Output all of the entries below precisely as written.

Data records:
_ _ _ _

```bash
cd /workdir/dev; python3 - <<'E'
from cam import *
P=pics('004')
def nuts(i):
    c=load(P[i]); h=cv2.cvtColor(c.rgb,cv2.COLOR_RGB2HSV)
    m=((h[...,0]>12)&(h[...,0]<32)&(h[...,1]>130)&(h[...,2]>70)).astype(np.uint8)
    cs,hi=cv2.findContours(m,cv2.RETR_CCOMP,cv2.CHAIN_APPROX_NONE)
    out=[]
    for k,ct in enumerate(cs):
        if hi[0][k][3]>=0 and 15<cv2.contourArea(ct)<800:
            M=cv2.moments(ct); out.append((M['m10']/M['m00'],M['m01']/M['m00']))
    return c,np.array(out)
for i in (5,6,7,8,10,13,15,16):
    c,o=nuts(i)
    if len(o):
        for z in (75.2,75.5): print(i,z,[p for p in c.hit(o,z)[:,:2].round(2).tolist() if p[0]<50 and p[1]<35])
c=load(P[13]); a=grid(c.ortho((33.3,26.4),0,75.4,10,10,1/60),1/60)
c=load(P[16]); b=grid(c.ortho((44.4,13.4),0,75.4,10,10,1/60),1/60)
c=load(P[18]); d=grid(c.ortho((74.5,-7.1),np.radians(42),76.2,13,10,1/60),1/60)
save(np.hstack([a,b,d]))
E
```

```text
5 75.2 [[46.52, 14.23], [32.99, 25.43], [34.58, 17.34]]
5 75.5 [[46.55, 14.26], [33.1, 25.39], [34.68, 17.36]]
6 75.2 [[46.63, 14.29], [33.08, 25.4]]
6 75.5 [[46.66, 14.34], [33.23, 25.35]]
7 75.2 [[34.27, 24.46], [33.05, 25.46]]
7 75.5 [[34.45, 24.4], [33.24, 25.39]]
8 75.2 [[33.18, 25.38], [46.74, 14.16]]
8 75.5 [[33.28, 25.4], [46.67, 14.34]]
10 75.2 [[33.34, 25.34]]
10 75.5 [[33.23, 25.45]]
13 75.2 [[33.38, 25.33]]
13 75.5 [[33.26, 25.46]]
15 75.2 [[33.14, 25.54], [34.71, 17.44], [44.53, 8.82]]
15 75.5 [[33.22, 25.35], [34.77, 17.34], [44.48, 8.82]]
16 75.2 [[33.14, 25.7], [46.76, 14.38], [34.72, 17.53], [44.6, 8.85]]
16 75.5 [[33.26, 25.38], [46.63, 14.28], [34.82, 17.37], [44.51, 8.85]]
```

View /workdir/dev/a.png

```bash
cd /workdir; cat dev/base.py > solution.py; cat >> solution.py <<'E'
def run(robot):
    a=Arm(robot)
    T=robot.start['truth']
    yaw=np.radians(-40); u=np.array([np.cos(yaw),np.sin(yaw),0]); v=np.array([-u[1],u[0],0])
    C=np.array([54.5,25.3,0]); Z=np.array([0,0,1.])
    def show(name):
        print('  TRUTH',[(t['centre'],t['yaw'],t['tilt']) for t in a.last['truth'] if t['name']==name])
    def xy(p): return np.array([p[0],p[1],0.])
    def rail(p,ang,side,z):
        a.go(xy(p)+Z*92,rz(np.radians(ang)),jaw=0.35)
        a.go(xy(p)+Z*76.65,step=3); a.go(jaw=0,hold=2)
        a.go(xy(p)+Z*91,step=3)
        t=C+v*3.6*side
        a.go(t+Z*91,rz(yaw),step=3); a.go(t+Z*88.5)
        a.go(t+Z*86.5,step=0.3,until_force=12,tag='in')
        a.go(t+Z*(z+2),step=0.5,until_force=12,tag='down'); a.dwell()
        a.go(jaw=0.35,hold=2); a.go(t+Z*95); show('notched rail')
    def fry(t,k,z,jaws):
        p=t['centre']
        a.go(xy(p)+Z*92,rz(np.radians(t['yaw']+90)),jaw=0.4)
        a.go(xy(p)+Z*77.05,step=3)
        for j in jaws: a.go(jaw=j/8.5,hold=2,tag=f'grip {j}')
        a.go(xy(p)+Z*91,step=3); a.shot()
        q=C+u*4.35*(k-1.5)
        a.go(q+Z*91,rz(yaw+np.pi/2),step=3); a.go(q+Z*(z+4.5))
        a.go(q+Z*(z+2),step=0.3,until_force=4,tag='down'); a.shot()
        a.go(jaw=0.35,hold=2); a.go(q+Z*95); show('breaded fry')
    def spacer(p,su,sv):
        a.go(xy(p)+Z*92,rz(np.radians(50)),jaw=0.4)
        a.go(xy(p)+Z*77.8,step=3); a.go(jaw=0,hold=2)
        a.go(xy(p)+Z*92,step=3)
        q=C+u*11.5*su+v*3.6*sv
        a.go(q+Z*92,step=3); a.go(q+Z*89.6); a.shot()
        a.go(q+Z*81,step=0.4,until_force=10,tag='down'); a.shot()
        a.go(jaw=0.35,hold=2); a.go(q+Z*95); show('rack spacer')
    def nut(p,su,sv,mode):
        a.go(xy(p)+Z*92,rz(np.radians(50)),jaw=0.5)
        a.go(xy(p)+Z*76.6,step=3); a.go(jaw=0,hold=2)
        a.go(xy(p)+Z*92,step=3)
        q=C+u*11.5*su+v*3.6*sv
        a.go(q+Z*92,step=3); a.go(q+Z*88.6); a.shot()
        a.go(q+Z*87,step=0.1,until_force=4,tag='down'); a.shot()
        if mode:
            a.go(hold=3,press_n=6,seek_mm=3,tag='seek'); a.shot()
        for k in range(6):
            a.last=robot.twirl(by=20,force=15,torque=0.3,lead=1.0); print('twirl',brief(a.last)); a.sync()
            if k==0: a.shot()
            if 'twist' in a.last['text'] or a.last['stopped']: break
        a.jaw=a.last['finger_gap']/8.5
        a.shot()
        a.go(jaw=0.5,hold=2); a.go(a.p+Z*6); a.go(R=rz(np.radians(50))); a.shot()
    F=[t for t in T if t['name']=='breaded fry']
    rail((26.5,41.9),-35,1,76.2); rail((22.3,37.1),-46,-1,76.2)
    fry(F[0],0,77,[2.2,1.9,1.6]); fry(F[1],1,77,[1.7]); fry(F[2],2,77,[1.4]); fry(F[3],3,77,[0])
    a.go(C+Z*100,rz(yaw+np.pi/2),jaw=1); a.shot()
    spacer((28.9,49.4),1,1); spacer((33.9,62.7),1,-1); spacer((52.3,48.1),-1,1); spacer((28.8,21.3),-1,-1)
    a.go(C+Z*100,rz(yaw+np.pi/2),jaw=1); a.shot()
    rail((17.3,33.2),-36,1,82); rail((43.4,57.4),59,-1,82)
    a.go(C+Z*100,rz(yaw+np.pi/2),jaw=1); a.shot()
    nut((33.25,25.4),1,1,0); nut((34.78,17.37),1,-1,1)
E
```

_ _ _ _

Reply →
```bash
cd /workdir/dev; python3 - <<'E'
from cam import *
P=pics('004')
def nuts(i):
    c=load(P[i]); h=cv2.cvtColor(c.rgb,cv2.COLOR_RGB2HSV)
    m=((h[...,0]>12)&(h[...,0]<32)&(h[...,1]>130)&(h[...,2]>70)).astype(np.uint8)
    cs,hi=cv2.findContours(m,cv2.RETR_CCOMP,cv2.CHAIN_APPROX_NONE)
    out=[]
    for k,ct in enumerate(cs):
        if hi[0][k][3]>=0 and 15<cv2.contourArea(ct)<800:
            M=cv2.moments(ct); out.append((M['m10']/M['m00'],M['m01']/M['m00']))
    return c,np.array(out)
for i in (5,6,7,8,10,13,15,16):
    c,o=nuts(i)
    if len(o):
        for z in (75.2,75.5): print(i,z,[p for p in c.hit(o,z)[:,:2].round(2).tolist() if p[0]<50 and p[1]<35])
c=load(P[13]); a=grid(c.ortho((33.3,26.4),0,75.4,10,10,1/60),1/60)
c=load(P[16]); b=grid(c.ortho((44.4,13.4),0,75.4,10,10,1/60),1/60)
c=load(P[18]); d=grid(c.ortho((74.5,-7.1),np.radians(42),76.2,13,10,1/60),1/60)
save(np.hstack([a,b,d]))
E
```

```text
5 75.2 [[46.52, 14.23], [32.99, 25.43], [34.58, 17.34]]
5 75.5 [[46.55, 14.26], [33.1, 25.39], [34.68, 17.36]]
6 75.2 [[46.63, 14.29], [33.08, 25.4]]
6 75.5 [[46.66, 14.34], [33.23, 25.35]]
7 75.2 [[34.27, 24.46], [33.05, 25.46]]
7 75.5 [[34.45, 24.4], [33.24, 25.39]]
8 75.2 [[33.18, 25.38], [46.74, 14.16]]
8 75.5 [[33.28, 25.4], [46.67, 14.34]]
10 75.2 [[33.34, 25.34]]
10 75.5 [[33.23, 25.45]]
13 75.2 [[33.38, 25.33]]
13 75.5 [[33.26, 25.46]]
15 75.2 [[33.14, 25.54], [34.71, 17.44], [44.53, 8.82]]
15 75.5 [[33.22, 25.35], [34.77, 17.34], [44.48, 8.82]]
16 75.2 [[33.14, 25.7], [46.76, 14.38], [34.72, 17.53], [44.6, 8.85]]
16 75.5 [[33.26, 25.38], [46.63, 14.28], [34.82, 17.37], [44.51, 8.85]]
```

View /workdir/dev/a.png

```bash
cd /workdir; cat dev/base.py > solution.py; cat >> solution.py <<'E'
def run(robot):
    a=Arm(robot)
    T=robot.start['truth']
    yaw=np.radians(-40); u=np.array([np.cos(yaw),np.sin(yaw),0]); v=np.array([-u[1],u[0],0])
    C=np.array([54.5,25.3,0]); Z=np.array([0,0,1.])
    def show(name):
        print('  TRUTH',[(t['centre'],t['yaw'],t['tilt']) for t in a.last['truth'] if t['name']==name])
    def xy(p): return np.array([p[0],p[1],0.])
    def rail(p,ang,side,z):
        a.go(xy(p)+Z*92,rz(np.radians(ang)),jaw=0.35)
        a.go(xy(p)+Z*76.65,step=3); a.go(jaw=0,hold=2)
        a.go(xy(p)+Z*91,step=3)
        t=C+v*3.6*side
        a.go(t+Z*91,rz(yaw),step=3); a.go(t+Z*88.5)
        a.go(t+Z*86.5,step=0.3,until_force=12,tag='in')
        a.go(t+Z*(z+2),step=0.5,until_force=12,tag='down'); a.dwell()
        a.go(jaw=0.35,hold=2); a.go(t+Z*95); show('notched rail')
    def fry(t,k,z,jaws):
        p=t['centre']
        a.go(xy(p)+Z*92,rz(np.radians(t['yaw']+90)),jaw=0.4)
        a.go(xy(p)+Z*77.05,step=3)
        for j in jaws: a.go(jaw=j/8.5,hold=2,tag=f'grip {j}')
        a.go(xy(p)+Z*91,step=3); a.shot()
        q=C+u*4.35*(k-1.5)
        a.go(q+Z*91,rz(yaw+np.pi/2),step=3); a.go(q+Z*(z+4.5))
        a.go(q+Z*(z+2),step=0.3,until_force=4,tag='down'); a.shot()
        a.go(jaw=0.35,hold=2); a.go(q+Z*95); show('breaded fry')
    def spacer(p,su,sv):
        a.go(xy(p)+Z*92,rz(np.radians(50)),jaw=0.4)
        a.go(xy(p)+Z*77.8,step=3); a.go(jaw=0,hold=2)
        a.go(xy(p)+Z*92,step=3)
        q=C+u*11.5*su+v*3.6*sv
        a.go(q+Z*92,step=3); a.go(q+Z*89.6); a.shot()
        a.go(q+Z*81,step=0.4,until_force=10,tag='down'); a.shot()
        a.go(jaw=0.35,hold=2); a.go(q+Z*95); show('rack spacer')
    def nut(p,su,sv,mode):
        a.go(xy(p)+Z*92,rz(np.radians(50)),jaw=0.5)
        a.go(xy(p)+Z*76.6,step=3); a.go(jaw=0,hold=2)
        a.go(xy(p)+Z*92,step=3)
        q=C+u*11.5*su+v*3.6*sv
        a.go(q+Z*92,step=3); a.go(q+Z*88.6); a.shot()
        a.go(q+Z*87,step=0.1,until_force=4,tag='down'); a.shot()
        if mode:
            a.go(hold=3,press_n=6,seek_mm=3,tag='seek'); a.shot()
        for k in range(6):
            a.last=robot.twirl(by=20,force=15,torque=0.3,lead=1.0); print('twirl',brief(a.last)); a.sync()
            if k==0: a.shot()
            if 'twist' in a.last['text'] or a.last['stopped']: break
        a.jaw=a.last['finger_gap']/8.5
        a.shot()
        a.go(jaw=0.5,hold=2); a.go(a.p+Z*6); a.go(R=rz(np.radians(50))); a.shot()
    F=[t for t in T if t['name']=='breaded fry']
    rail((26.5,41.9),-35,1,76.2); rail((22.3,37.1),-46,-1,76.2)
    fry(F[0],0,77,[2.2,1.9,1.6]); fry(F[1],1,77,[1.7]); fry(F[2],2,77,[1.4]); fry(F[3],3,77,[0])
    a.go(C+Z*100,rz(yaw+np.pi/2),jaw=1); a.shot()
    spacer((28.9,49.4),1,1); spacer((33.9,62.7),1,-1); spacer((52.3,48.1),-1,1); spacer((28.8,21.3),-1,-1)
    a.go(C+Z*100,rz(yaw+np.pi/2),jaw=1); a.shot()
    rail((17.3,33.2),-36,1,82); rail((43.4,57.4),59,-1,82)
    a.go(C+Z*100,rz(yaw+np.pi/2),jaw=1); a.shot()
    nut((33.25,25.4),1,1,0); nut((34.78,17.37),1,-1,1)
E
```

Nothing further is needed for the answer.